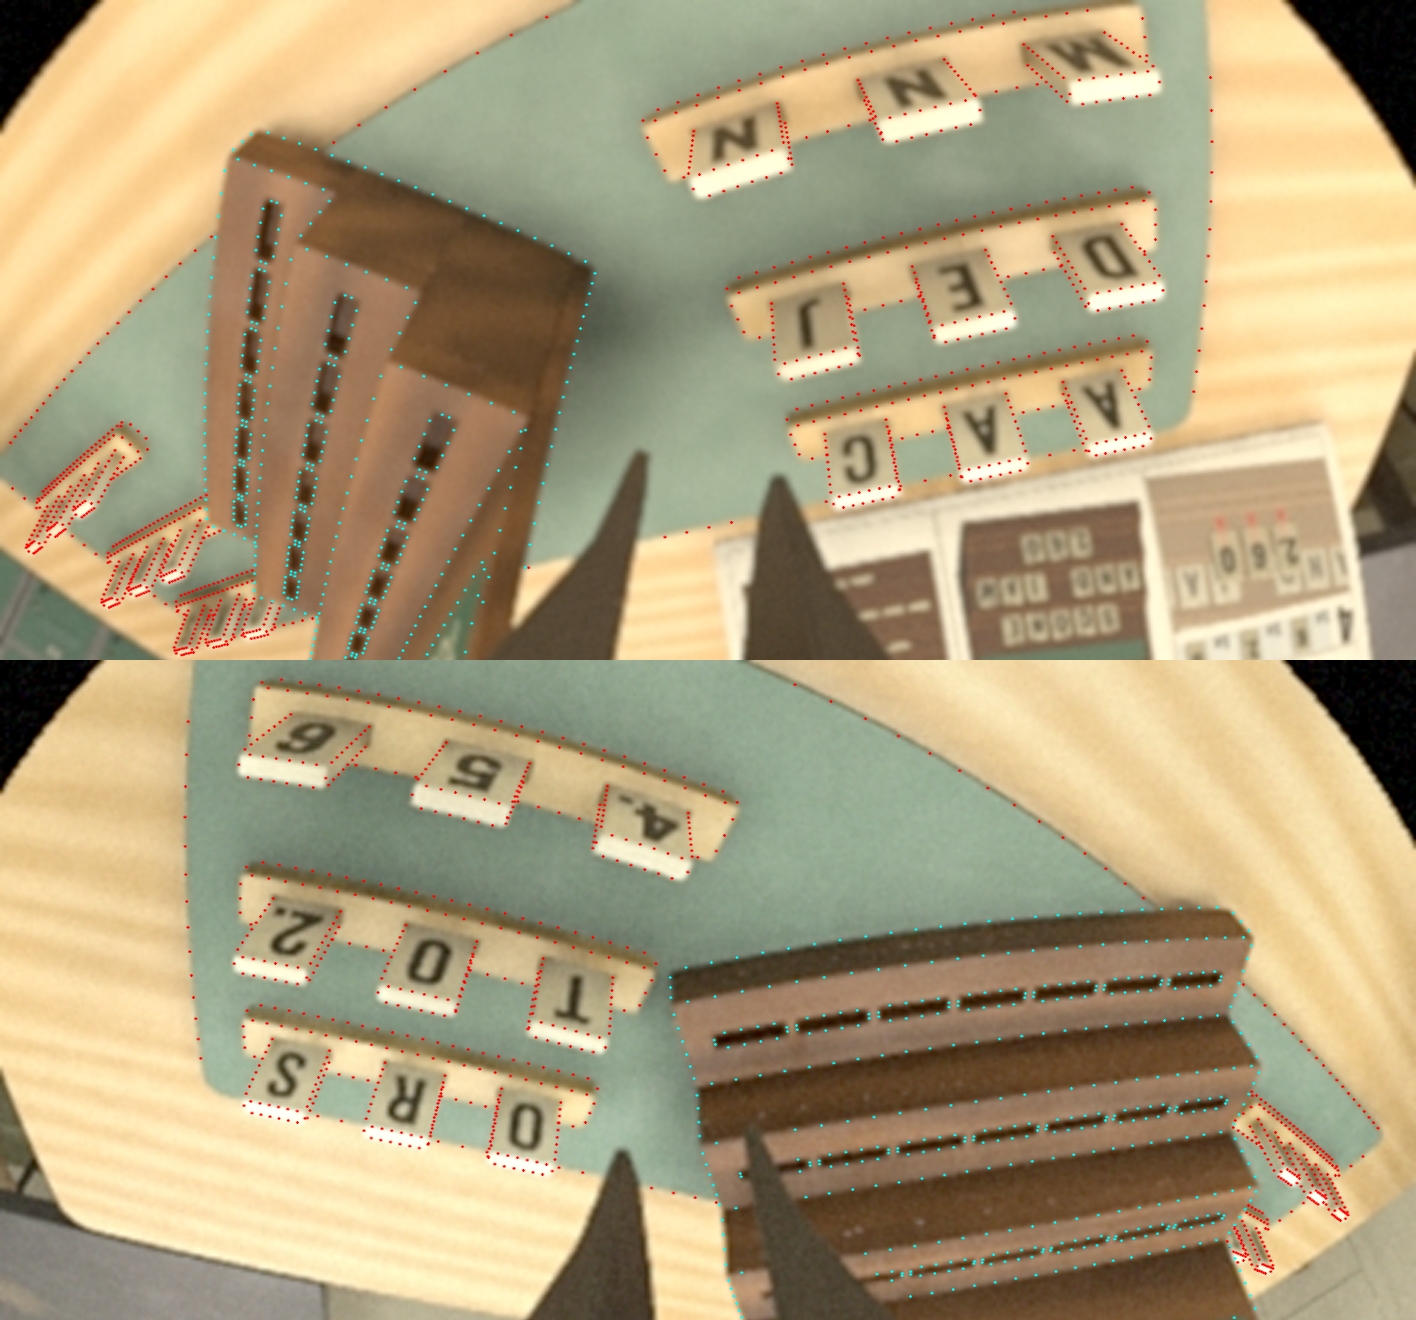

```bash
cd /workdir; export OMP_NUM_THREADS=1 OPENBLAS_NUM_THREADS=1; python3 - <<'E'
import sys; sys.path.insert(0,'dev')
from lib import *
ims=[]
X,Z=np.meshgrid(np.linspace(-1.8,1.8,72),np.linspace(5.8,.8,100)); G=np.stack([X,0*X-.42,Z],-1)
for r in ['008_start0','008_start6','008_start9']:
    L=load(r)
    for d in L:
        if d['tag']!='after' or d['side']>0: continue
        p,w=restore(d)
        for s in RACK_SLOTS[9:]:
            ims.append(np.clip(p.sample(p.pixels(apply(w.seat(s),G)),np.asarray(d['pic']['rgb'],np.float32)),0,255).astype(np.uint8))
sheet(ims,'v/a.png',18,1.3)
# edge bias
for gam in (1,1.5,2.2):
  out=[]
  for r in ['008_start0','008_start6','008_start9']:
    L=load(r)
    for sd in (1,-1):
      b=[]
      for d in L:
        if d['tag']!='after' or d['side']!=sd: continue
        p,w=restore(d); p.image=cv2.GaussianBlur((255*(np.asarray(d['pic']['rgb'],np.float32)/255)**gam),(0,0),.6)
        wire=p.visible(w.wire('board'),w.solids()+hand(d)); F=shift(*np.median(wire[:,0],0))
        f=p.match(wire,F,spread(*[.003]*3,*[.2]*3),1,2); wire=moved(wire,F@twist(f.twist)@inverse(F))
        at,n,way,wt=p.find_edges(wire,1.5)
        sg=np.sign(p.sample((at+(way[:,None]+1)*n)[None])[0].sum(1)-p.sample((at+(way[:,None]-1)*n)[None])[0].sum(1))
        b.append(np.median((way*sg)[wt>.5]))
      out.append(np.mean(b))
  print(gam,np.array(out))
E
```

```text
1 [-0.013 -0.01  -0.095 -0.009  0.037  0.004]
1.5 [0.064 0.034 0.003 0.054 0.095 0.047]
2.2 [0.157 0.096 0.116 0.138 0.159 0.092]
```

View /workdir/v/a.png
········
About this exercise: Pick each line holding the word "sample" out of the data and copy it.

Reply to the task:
            ims.append(np.clip(p.sample(p.pixels(apply(w.seat(s),G)),np.asarray(d['pic']['rgb'],np.float32)),0,255).astype(np.uint8))
        sg=np.sign(p.sample((at+(way[:,None]+1)*n)[None])[0].sum(1)-p.sample((at+(way[:,None]-1)*n)[None])[0].sum(1))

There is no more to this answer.